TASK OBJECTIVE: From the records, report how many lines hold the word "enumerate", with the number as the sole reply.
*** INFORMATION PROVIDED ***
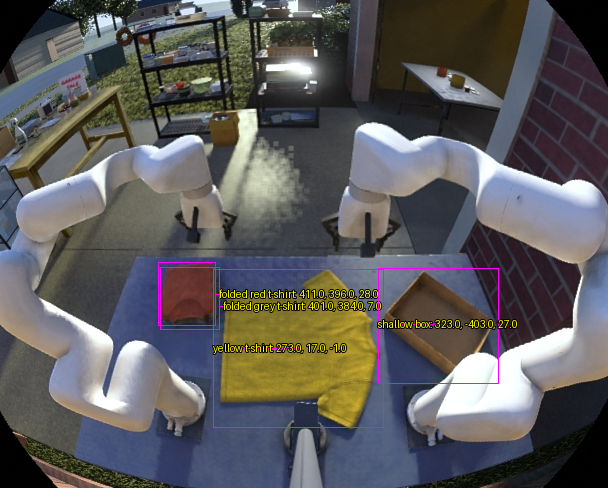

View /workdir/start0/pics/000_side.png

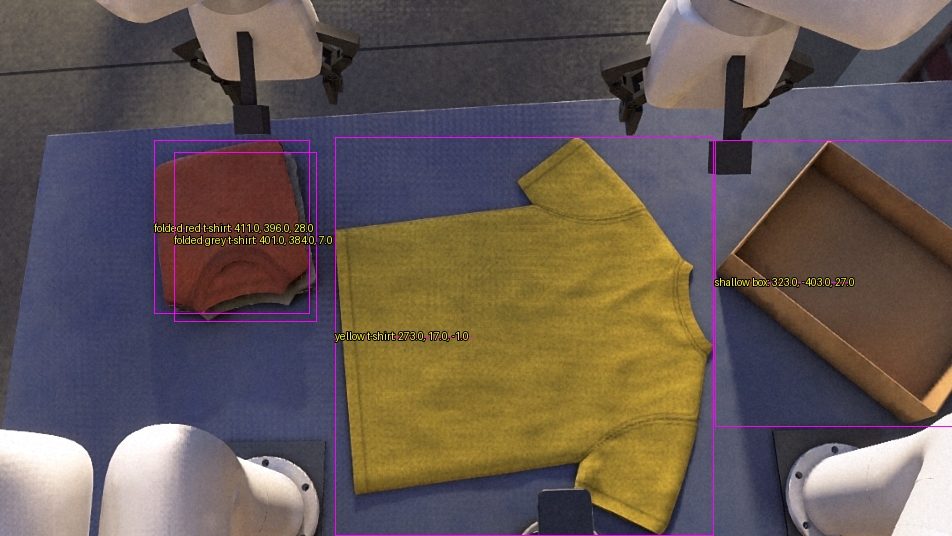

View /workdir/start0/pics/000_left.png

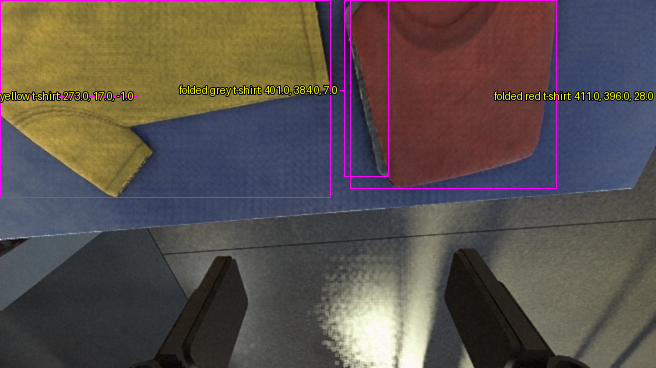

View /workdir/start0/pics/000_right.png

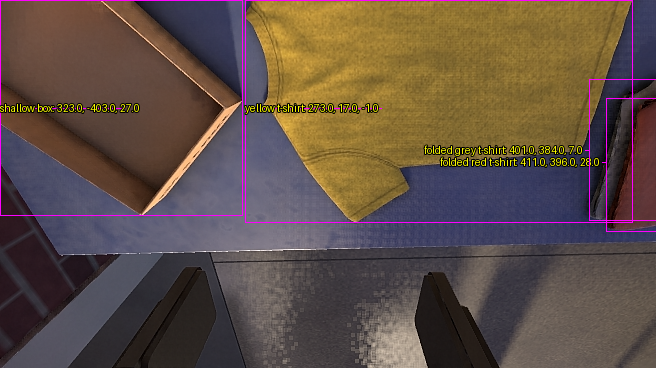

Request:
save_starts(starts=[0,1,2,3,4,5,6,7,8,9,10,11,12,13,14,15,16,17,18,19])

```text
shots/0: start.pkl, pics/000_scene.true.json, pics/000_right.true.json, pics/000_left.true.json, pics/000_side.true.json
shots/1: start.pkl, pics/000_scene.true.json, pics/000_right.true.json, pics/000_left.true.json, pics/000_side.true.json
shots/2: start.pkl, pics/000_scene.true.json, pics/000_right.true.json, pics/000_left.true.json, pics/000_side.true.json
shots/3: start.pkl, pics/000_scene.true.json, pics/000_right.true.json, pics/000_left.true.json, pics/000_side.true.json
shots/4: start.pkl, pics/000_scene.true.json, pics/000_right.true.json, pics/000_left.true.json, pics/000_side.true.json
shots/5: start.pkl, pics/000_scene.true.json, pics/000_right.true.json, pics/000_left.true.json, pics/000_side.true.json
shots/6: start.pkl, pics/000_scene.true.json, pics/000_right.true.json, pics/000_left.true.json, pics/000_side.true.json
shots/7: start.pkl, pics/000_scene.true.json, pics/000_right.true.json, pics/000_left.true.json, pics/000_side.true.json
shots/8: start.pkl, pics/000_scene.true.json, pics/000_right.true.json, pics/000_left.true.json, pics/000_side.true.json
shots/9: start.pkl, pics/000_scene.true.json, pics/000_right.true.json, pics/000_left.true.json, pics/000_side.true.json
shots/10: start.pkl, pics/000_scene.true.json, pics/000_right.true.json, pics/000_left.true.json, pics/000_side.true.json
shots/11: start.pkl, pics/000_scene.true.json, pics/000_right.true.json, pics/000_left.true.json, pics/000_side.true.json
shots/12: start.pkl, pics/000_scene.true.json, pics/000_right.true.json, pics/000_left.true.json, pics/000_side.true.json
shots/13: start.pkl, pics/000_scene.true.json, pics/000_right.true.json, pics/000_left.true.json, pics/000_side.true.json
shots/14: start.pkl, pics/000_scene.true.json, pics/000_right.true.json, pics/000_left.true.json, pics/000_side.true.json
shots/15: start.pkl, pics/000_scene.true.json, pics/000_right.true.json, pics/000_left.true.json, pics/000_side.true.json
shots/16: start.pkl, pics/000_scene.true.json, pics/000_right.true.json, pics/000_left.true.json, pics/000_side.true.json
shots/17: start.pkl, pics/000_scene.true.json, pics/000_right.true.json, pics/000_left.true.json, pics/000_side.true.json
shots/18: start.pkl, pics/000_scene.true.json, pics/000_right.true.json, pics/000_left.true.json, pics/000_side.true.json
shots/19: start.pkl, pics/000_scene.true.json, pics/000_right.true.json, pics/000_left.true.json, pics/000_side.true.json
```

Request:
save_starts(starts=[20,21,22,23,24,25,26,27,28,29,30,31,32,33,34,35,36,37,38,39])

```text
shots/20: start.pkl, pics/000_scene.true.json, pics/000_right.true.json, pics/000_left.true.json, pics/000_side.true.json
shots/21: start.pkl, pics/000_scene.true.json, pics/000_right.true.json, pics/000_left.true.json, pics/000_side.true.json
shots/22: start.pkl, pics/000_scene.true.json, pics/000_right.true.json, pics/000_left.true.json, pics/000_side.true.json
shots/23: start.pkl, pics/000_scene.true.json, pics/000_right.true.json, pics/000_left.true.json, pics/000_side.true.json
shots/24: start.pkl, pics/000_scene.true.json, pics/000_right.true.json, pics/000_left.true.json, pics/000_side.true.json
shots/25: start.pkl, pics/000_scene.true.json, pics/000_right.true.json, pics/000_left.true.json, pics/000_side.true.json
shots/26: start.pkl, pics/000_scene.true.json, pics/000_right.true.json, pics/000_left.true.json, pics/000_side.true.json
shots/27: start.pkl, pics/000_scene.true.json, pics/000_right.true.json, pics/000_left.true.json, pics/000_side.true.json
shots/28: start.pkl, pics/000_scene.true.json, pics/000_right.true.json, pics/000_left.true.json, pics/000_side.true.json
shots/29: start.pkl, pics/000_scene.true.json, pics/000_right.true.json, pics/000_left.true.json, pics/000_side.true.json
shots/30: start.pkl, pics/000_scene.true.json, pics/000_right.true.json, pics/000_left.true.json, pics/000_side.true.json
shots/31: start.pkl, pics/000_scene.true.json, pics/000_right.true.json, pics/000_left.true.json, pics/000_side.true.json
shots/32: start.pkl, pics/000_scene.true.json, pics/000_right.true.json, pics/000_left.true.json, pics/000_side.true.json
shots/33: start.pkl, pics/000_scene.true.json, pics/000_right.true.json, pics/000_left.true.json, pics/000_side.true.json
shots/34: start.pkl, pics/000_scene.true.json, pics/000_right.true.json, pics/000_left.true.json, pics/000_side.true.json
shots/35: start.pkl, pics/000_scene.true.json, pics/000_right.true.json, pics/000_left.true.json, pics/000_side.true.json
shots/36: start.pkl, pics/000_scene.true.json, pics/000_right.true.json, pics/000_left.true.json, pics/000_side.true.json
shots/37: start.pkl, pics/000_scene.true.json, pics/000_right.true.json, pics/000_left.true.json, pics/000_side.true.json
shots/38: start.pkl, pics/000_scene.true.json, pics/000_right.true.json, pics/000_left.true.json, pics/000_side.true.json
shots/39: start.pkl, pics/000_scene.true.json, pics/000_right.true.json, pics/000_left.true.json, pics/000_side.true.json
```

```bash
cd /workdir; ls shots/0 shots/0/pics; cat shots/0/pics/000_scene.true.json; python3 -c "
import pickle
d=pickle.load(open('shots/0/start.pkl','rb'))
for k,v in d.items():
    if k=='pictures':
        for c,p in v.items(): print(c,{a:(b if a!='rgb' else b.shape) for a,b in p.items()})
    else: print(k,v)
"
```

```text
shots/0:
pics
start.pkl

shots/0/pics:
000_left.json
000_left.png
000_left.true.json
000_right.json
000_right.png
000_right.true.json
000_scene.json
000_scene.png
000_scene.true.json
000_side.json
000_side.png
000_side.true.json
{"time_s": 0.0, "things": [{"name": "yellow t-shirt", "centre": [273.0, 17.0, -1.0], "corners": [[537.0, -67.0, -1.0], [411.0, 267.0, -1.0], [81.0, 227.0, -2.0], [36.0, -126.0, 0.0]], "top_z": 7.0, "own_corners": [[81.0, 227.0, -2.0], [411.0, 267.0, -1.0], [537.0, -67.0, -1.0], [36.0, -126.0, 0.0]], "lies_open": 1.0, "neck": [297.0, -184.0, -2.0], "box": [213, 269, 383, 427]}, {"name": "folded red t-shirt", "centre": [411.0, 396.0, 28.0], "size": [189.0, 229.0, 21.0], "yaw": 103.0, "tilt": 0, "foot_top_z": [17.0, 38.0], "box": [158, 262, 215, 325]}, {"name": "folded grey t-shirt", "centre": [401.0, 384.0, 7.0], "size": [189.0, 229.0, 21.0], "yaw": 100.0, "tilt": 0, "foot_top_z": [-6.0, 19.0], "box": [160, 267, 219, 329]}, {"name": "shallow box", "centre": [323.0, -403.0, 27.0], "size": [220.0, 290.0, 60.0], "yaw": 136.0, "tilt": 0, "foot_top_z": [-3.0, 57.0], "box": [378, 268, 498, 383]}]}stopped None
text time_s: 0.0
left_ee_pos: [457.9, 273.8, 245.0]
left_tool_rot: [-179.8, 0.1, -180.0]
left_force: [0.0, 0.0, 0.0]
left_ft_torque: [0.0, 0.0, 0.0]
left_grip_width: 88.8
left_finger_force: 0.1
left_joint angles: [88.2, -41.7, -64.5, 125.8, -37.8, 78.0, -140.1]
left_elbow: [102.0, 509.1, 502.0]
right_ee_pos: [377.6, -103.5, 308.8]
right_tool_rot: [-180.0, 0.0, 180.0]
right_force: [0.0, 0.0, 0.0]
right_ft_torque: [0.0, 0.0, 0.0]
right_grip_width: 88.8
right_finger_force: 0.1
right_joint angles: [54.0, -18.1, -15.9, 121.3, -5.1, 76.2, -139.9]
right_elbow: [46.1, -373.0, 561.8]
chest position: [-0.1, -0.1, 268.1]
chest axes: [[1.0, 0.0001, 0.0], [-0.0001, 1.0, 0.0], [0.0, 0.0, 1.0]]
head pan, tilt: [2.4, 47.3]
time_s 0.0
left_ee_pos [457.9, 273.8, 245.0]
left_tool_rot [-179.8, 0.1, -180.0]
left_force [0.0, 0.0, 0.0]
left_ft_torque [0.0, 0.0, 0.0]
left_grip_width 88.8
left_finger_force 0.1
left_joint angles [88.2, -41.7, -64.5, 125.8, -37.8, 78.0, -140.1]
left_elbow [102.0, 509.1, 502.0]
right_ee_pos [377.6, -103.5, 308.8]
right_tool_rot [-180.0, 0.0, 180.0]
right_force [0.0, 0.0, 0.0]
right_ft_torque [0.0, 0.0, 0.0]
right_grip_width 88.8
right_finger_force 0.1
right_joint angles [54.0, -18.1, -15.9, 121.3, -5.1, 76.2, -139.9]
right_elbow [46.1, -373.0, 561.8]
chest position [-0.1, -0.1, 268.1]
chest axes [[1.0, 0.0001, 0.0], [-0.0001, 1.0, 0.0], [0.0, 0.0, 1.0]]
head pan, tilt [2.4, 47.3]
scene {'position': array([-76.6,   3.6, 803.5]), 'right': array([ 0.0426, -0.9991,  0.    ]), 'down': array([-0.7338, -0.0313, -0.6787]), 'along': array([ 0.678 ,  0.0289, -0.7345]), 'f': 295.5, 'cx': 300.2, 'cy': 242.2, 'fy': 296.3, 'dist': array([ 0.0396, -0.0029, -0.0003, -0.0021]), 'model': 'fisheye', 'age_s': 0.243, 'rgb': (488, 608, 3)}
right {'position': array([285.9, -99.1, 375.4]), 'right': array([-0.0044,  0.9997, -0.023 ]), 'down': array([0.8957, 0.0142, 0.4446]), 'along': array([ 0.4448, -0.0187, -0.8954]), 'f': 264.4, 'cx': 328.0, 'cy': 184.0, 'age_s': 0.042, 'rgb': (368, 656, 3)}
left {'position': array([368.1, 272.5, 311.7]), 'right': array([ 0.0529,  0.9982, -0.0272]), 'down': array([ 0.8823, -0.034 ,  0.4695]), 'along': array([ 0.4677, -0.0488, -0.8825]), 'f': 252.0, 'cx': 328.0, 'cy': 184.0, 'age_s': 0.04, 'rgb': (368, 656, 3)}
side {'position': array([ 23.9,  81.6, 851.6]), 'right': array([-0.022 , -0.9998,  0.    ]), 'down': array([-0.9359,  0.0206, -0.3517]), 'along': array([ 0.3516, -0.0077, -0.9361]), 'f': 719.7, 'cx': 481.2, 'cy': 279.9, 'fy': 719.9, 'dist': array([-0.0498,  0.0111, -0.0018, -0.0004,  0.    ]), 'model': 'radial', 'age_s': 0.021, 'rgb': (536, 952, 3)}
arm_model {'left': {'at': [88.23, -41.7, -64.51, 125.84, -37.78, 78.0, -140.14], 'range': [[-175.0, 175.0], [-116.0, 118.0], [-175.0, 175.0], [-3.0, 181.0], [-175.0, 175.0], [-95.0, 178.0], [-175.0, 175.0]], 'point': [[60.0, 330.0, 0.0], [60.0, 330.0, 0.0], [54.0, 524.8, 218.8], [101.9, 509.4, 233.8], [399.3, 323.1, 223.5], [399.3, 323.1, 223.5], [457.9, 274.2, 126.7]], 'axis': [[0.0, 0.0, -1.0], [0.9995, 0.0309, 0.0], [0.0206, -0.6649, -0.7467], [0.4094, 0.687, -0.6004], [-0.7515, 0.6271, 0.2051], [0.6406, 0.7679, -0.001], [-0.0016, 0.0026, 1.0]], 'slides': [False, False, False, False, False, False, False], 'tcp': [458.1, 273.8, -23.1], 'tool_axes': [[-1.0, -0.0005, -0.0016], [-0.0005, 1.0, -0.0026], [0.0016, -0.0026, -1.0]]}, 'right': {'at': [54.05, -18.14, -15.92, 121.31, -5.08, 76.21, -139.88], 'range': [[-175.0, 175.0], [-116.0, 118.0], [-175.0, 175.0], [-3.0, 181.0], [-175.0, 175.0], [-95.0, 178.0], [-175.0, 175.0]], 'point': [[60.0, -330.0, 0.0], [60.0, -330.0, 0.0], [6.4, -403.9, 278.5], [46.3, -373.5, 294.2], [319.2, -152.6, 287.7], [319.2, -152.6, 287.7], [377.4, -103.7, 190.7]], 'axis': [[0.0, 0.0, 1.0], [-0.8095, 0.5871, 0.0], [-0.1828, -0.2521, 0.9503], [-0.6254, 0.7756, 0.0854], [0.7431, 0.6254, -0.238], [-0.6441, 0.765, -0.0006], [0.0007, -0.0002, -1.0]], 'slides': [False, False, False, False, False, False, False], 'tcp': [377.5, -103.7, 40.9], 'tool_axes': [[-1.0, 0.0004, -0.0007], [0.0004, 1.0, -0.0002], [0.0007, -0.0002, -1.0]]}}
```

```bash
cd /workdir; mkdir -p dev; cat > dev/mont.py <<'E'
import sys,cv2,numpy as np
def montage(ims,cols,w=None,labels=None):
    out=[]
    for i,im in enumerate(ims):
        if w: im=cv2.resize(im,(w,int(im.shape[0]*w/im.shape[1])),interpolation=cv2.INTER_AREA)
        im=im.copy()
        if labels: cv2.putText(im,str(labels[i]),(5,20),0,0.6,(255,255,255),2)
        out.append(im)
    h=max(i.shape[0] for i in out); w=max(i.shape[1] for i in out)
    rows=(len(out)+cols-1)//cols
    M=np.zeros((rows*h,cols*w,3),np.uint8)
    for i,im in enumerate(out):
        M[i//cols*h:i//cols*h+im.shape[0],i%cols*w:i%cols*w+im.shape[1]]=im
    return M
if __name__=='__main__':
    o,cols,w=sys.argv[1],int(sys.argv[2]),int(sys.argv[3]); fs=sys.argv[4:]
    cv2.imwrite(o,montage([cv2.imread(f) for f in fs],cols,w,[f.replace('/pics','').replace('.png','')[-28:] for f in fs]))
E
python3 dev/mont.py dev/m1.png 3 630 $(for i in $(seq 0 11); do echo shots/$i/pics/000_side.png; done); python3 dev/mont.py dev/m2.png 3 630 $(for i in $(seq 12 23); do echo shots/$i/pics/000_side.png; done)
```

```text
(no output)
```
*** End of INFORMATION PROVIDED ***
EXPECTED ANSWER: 2